Big Voices Power ‘The Full Monty’
Its thin plot and serviceable music get an energetic Skylight production that punches it home.
It was an opening weekend Saturday night and the Skylight audience at the packed Cabot Theatre was eager to again cheer the big voices and musical theater they had missed during more than a year of COVID.
They were not deterred by a lighting board mishap in the second half that limited the impact of Erik Diaz’s sliding sets, eliminated the crucial lighting magic of Noele Stollmack and impacted the stylistic flurries that would have produced out of dark and light The Full Monty conclusion of hometown male strippers baring it all in choreographed bumps and grinds.
The story is one stretched joke – but hey, so are some great scripts in the right hands, like Some Like It Hot, about men forced to dress as women to escape the mob. The Full Monty is about men trying to recapture their sense of importance. Seeing how their women folk respond to the Chippendale male strippers, these six awkward out-of-work steelworkers talk themselves into a one-night bare it all.
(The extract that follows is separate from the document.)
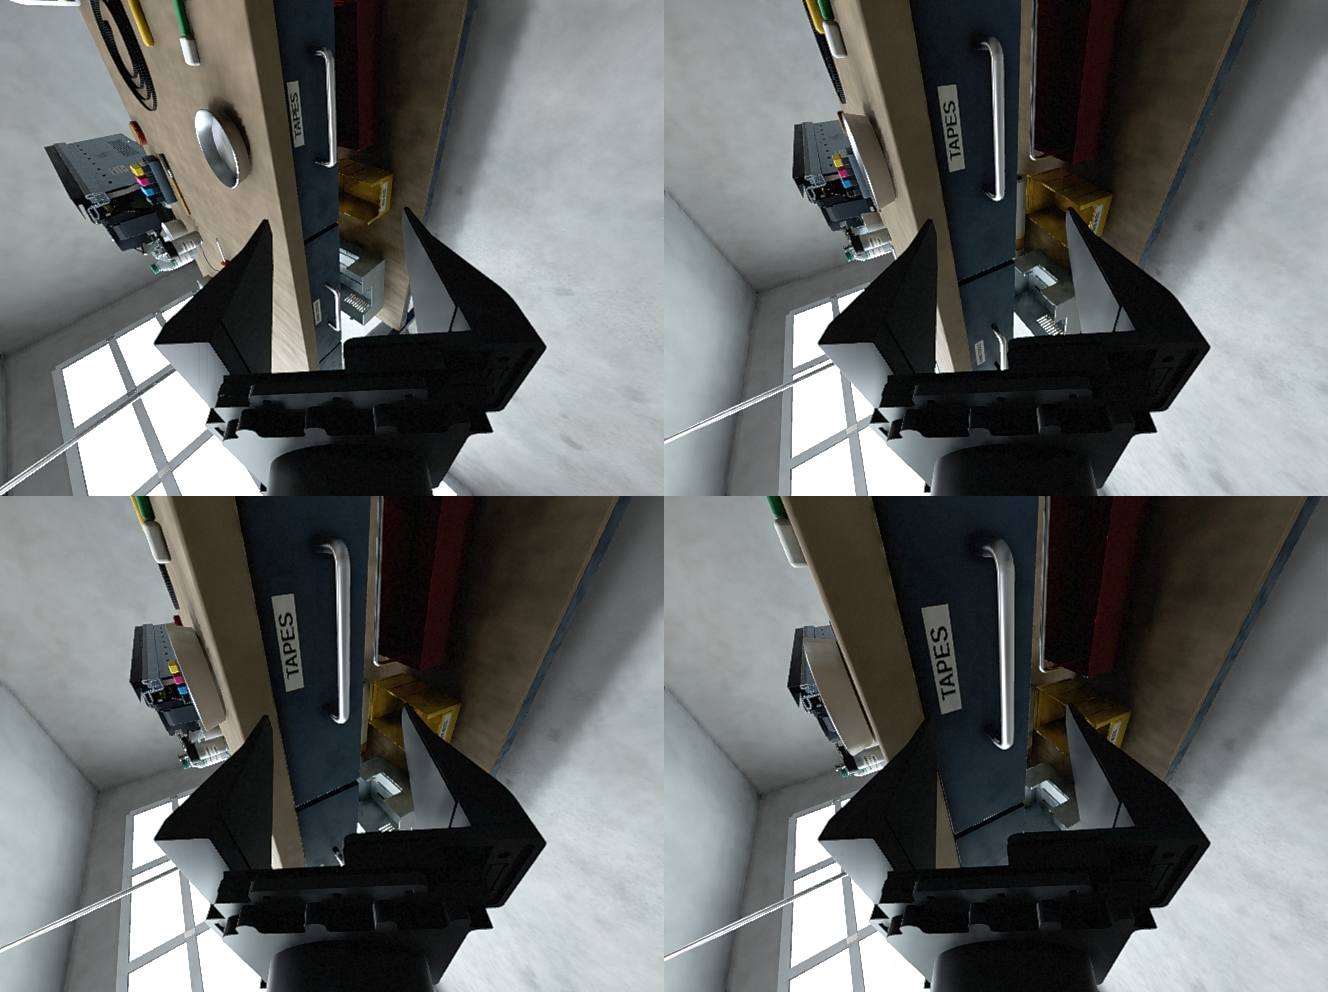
It was a funny idea in a 1997 British film, and (this is no slouch in terms of Broadway endurance) converted into a musical that lasted 770 performances 10 years ago. It seemed cool back then to transport the out-of-work union guys, shamed by their wives now making the money, to troubled Buffalo, a city that has taken its knocks on Broadway dating back to “A Chorus Line.” (According to legend, it was Neil Simon who added the “Chorus Line” laugher “I thought of killing myself, but committing suicide in Buffalo seemed redundant.”)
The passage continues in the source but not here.